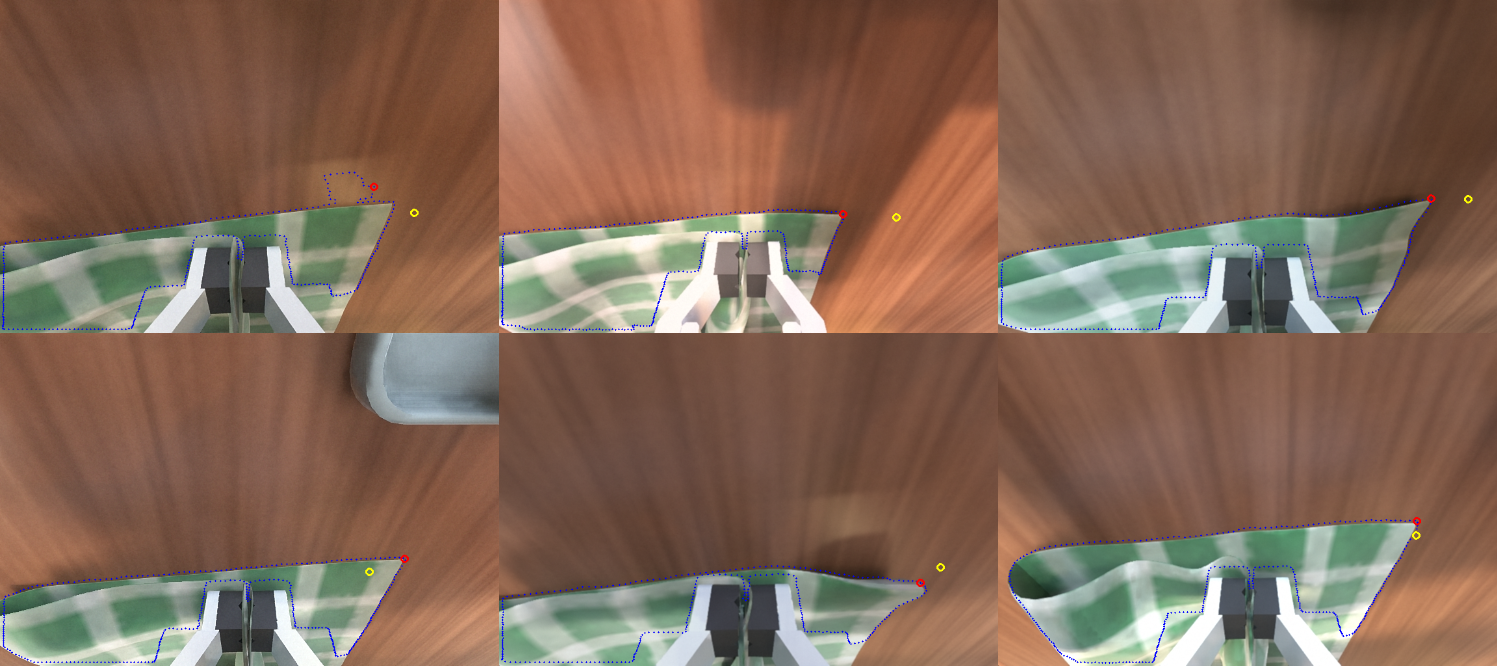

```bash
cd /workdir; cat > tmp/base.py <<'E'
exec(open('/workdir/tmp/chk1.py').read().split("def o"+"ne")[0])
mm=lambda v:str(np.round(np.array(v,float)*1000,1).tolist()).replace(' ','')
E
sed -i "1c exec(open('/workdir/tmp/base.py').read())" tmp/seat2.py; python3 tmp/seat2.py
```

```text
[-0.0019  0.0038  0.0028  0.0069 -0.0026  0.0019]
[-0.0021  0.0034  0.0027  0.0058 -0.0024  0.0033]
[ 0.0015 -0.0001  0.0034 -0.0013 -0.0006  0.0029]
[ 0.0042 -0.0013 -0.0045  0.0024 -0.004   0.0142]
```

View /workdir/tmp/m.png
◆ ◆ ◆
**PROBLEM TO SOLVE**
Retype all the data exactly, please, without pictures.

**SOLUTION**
```bash
cd /workdir; cat > tmp/base.py <<'E'
exec(open('/workdir/tmp/chk1.py').read().split("def o"+"ne")[0])
mm=lambda v:str(np.round(np.array(v,float)*1000,1).tolist()).replace(' ','')
E
sed -i "1c exec(open('/workdir/tmp/base.py').read())" tmp/seat2.py; python3 tmp/seat2.py
```

```text
[-0.0019  0.0038  0.0028  0.0069 -0.0026  0.0019]
[-0.0021  0.0034  0.0027  0.0058 -0.0024  0.0033]
[ 0.0015 -0.0001  0.0034 -0.0013 -0.0006  0.0029]
[ 0.0042 -0.0013 -0.0045  0.0024 -0.004   0.0142]
```

View /workdir/tmp/m.png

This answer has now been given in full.